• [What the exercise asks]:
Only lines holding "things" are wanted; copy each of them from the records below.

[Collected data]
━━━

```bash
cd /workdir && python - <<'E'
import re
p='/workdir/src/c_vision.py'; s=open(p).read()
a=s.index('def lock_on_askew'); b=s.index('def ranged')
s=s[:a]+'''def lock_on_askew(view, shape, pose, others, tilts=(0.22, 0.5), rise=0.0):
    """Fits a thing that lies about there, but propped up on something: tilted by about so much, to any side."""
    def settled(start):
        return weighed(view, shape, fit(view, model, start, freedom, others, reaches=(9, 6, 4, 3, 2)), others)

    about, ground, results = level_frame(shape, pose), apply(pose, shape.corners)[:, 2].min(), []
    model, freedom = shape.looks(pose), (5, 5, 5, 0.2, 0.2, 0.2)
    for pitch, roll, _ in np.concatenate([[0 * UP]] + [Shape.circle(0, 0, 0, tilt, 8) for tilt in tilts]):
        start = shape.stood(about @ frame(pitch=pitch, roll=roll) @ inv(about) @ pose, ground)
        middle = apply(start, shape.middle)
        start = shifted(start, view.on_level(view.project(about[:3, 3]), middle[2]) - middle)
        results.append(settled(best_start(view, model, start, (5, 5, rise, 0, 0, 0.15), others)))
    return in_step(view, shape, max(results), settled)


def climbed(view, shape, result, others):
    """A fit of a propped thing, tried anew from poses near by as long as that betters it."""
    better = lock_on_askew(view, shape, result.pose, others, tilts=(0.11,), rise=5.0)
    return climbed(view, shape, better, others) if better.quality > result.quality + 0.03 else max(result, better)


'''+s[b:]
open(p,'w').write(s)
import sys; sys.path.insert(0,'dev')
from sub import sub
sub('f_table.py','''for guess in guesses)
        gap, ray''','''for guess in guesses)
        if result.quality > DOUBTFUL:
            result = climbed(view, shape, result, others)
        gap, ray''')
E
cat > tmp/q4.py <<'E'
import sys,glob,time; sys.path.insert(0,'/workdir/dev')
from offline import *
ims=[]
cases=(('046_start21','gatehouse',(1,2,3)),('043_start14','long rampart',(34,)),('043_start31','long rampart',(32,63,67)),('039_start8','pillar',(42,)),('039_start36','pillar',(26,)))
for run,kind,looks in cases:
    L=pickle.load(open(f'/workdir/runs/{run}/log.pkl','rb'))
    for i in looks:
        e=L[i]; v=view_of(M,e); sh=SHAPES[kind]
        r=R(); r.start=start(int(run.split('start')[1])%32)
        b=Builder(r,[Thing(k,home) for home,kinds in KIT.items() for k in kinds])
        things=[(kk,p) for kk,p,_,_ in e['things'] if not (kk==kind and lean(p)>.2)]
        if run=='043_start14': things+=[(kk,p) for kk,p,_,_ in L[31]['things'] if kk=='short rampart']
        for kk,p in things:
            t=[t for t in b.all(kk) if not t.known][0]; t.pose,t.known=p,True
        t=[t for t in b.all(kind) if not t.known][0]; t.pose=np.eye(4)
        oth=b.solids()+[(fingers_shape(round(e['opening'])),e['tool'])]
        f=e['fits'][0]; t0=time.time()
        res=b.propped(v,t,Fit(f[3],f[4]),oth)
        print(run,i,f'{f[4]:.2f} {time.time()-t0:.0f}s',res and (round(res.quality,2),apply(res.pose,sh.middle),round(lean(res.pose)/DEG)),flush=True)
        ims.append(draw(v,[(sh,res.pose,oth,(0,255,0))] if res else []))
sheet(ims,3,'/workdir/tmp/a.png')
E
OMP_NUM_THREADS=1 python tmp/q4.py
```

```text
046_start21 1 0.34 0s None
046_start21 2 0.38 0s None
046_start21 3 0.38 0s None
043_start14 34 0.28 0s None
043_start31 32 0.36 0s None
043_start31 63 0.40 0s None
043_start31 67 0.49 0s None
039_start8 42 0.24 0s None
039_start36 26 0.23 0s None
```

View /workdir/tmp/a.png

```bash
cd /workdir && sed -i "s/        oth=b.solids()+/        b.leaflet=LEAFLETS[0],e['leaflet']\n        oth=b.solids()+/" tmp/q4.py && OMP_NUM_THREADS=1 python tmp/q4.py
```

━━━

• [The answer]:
        things=[(kk,p) for kk,p,_,_ in e['things'] if not (kk==kind and lean(p)>.2)]
        if run=='043_start14': things+=[(kk,p) for kk,p,_,_ in L[31]['things'] if kk=='short rampart']
        for kk,p in things:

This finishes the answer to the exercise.